Ongoing issues over staffing levels could be resolved in hospital staffing committees, but the union has asserted that Providence has attempted to push through staffing plans that were never approved by nurse staffing committees in violation of current law.

“Providence submitted staffing plans to OHA for approval that were never agreed upon by nurses and were unilaterally adopted by management without the required approval from the nurse staffing committee,” ONA wrote. “According to OHA, this action violates Oregon’s staffing law, as ONA represented nurses have been claiming.”

ONA has also alleged that Providence’s contract offers have sought to eliminate entirely the legal requirement for staffing committees to approve nurse staffing plans, which ONA opposes. 
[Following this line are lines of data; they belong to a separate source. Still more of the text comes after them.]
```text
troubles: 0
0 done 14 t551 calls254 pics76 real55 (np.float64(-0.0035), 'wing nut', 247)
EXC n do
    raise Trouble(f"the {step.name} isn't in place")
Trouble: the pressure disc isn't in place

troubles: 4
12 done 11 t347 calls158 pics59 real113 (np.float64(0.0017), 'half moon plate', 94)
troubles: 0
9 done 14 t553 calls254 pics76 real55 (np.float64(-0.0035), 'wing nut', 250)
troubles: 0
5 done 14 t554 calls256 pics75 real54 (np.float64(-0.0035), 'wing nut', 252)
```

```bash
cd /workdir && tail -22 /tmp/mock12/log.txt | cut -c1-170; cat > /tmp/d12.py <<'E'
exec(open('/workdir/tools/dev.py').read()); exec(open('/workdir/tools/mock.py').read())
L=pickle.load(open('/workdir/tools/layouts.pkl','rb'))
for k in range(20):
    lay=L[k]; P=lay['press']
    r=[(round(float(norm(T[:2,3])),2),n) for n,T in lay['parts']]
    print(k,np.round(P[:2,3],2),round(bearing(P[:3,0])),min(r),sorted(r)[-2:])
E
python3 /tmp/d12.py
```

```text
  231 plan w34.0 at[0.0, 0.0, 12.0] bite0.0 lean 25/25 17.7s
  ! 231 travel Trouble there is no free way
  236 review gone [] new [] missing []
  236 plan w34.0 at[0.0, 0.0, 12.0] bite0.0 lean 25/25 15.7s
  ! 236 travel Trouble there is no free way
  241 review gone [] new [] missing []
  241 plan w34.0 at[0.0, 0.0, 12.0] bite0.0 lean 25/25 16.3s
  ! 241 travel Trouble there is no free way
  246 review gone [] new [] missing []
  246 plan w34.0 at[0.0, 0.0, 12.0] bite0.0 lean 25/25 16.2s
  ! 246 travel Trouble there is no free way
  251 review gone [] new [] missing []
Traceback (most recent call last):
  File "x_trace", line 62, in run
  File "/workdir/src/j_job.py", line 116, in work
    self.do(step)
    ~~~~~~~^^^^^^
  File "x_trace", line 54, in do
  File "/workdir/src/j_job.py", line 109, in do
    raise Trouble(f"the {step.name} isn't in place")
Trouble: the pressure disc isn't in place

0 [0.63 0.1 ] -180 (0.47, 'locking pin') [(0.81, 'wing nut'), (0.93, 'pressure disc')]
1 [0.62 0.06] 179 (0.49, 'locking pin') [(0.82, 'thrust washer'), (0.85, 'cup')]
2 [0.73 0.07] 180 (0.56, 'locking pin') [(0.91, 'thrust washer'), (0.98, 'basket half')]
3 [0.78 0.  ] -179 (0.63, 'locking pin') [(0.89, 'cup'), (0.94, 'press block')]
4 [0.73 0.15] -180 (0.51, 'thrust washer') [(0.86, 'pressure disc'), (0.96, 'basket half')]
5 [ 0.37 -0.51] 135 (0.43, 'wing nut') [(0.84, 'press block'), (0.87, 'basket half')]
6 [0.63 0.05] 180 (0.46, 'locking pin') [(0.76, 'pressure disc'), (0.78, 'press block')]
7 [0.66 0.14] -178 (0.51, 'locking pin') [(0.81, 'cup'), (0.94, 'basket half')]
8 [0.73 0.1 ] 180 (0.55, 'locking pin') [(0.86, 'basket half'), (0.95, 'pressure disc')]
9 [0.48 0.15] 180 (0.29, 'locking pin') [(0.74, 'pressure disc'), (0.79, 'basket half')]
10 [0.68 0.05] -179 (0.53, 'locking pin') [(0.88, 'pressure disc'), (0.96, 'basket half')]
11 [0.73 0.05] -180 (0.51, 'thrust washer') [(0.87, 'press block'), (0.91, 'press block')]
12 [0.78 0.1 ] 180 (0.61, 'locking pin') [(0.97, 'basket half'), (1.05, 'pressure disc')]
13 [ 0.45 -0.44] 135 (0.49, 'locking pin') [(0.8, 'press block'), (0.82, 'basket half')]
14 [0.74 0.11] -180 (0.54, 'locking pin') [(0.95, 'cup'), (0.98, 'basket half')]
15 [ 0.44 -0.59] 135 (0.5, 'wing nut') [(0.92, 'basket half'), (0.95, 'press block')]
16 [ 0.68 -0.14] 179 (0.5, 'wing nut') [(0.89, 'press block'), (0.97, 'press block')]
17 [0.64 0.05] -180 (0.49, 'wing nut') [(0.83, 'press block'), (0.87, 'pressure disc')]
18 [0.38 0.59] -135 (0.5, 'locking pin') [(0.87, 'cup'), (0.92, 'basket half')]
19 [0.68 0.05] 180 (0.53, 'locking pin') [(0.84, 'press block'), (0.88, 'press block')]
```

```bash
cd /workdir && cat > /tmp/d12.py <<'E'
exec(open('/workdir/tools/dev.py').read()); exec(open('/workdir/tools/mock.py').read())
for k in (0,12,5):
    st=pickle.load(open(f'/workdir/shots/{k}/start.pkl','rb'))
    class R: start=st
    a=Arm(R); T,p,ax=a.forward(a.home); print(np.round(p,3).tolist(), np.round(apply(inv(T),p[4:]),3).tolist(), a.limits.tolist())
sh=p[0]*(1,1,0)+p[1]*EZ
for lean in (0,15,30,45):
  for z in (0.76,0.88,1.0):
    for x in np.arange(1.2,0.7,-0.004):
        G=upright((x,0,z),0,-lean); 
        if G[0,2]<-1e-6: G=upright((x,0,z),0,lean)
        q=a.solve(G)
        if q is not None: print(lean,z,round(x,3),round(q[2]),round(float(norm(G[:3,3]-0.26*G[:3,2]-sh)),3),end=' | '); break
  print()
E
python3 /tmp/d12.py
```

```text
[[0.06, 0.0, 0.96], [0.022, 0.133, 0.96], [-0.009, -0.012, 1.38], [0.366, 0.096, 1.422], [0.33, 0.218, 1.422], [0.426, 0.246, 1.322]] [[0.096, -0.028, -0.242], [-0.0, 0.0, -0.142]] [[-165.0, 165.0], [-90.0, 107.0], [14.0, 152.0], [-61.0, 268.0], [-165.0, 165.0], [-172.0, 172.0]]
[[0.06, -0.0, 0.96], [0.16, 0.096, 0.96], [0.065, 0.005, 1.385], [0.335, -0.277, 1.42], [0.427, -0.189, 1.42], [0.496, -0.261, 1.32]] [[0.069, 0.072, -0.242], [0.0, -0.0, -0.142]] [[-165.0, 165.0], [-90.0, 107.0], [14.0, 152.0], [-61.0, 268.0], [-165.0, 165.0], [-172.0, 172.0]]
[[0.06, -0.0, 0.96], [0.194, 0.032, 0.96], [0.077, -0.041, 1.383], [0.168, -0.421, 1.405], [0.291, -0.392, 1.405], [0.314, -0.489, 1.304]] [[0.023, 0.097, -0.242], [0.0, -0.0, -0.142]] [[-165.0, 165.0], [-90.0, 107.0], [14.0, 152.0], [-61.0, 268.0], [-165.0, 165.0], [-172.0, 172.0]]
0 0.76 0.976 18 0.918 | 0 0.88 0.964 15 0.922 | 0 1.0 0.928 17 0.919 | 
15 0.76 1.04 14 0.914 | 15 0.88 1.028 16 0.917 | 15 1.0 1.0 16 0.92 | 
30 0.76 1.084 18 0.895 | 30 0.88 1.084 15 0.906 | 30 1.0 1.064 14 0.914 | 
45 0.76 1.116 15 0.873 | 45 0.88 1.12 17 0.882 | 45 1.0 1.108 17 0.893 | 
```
In her letter, Hathi confirmed that “the NSC (nurse staffing committee) would need to vote to approve the amended NSP (nurse staffing plan) or new NSP with a quorum of members present and by a majority vote with an equal number of direct care staff and managers voting, in order for OHA to consider a plan to be adopted.” 

The conflict over staffing levels and procedures was one of the major issues that drove some 3,000 Providence nurses to strike for three days earlier this week—the largest nurses’ strike in Oregon in decades. 

Each of the six hospitals that saw nurses strike must reach their own contract agreement with the hospital. It remains to be seen when the sides, which were in federal mediation earlier this year at St. Vincent’s, will next meet at the bargaining table.